Conversely, there is increasing evidence of higher nutritional integrity in crops and livestock grown in regenerative systems than in their conventionally grown counterparts. One study shows improved soil health resulting from integrated farming practices is the linchpin for nutrient-dense food production. 

Image Credit: Bio Nutrient Food Association

So what is the antidote to Goodhart's law and this example of our agriculture system's misguided and antiquated approach to growing food for quantity with no regard for quality?

We need a better measure of success for our agriculture system. Agriculture can positively impact people and ecology more than any other endeavor or industry. Therefore, it's imperative that we design our agriculture systems so that our target and guiding metrics produce the maximum amount of benefits system-wide. 
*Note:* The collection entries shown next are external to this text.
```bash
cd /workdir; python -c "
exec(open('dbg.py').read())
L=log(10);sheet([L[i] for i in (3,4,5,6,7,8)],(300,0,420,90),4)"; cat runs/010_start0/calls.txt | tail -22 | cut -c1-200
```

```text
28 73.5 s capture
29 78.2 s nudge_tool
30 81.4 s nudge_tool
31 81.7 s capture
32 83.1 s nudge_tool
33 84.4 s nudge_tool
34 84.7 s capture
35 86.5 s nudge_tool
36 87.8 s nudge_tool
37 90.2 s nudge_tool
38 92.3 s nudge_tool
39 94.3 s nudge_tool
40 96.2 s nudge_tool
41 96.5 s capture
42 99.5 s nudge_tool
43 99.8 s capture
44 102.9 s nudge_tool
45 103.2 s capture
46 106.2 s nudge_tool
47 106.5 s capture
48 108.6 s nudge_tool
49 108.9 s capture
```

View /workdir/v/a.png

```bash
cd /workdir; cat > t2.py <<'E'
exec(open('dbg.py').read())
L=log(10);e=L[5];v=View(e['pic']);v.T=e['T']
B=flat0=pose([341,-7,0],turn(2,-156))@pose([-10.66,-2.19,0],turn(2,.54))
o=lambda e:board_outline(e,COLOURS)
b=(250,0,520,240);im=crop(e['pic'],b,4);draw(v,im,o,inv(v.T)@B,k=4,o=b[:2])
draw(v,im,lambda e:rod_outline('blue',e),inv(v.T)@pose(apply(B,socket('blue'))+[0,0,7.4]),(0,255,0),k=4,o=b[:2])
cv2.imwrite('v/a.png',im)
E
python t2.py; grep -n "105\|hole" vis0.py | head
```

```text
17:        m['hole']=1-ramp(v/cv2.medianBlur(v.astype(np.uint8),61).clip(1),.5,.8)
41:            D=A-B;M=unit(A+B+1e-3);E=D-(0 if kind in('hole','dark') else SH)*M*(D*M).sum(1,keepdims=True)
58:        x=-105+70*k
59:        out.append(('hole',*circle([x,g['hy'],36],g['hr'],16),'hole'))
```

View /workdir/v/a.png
Growing food to produce the highest quality crop with complete nutritional integrity is a better target for our agriculture systems. With this as our target, we can transform our food system from an oversupply of empty calories to an abundance of nutrient-dense food that heals and nourishes. In addition, this solves many of the downstream problems created by industrial agriculture as better stewardship of our soil, water, landscapes, and people are central to producing nutrient-dense food. 

As we continue to unravel the second and third-order effects of industrial agriculture, it will become clearer that there is a pressing need for a better way forward. The concept of Goodhart's law can act as a guide as a new agriculture system takes hold. The best measure will have a cascade of positive downstream effects, spreading healthy and vitality throughout the system.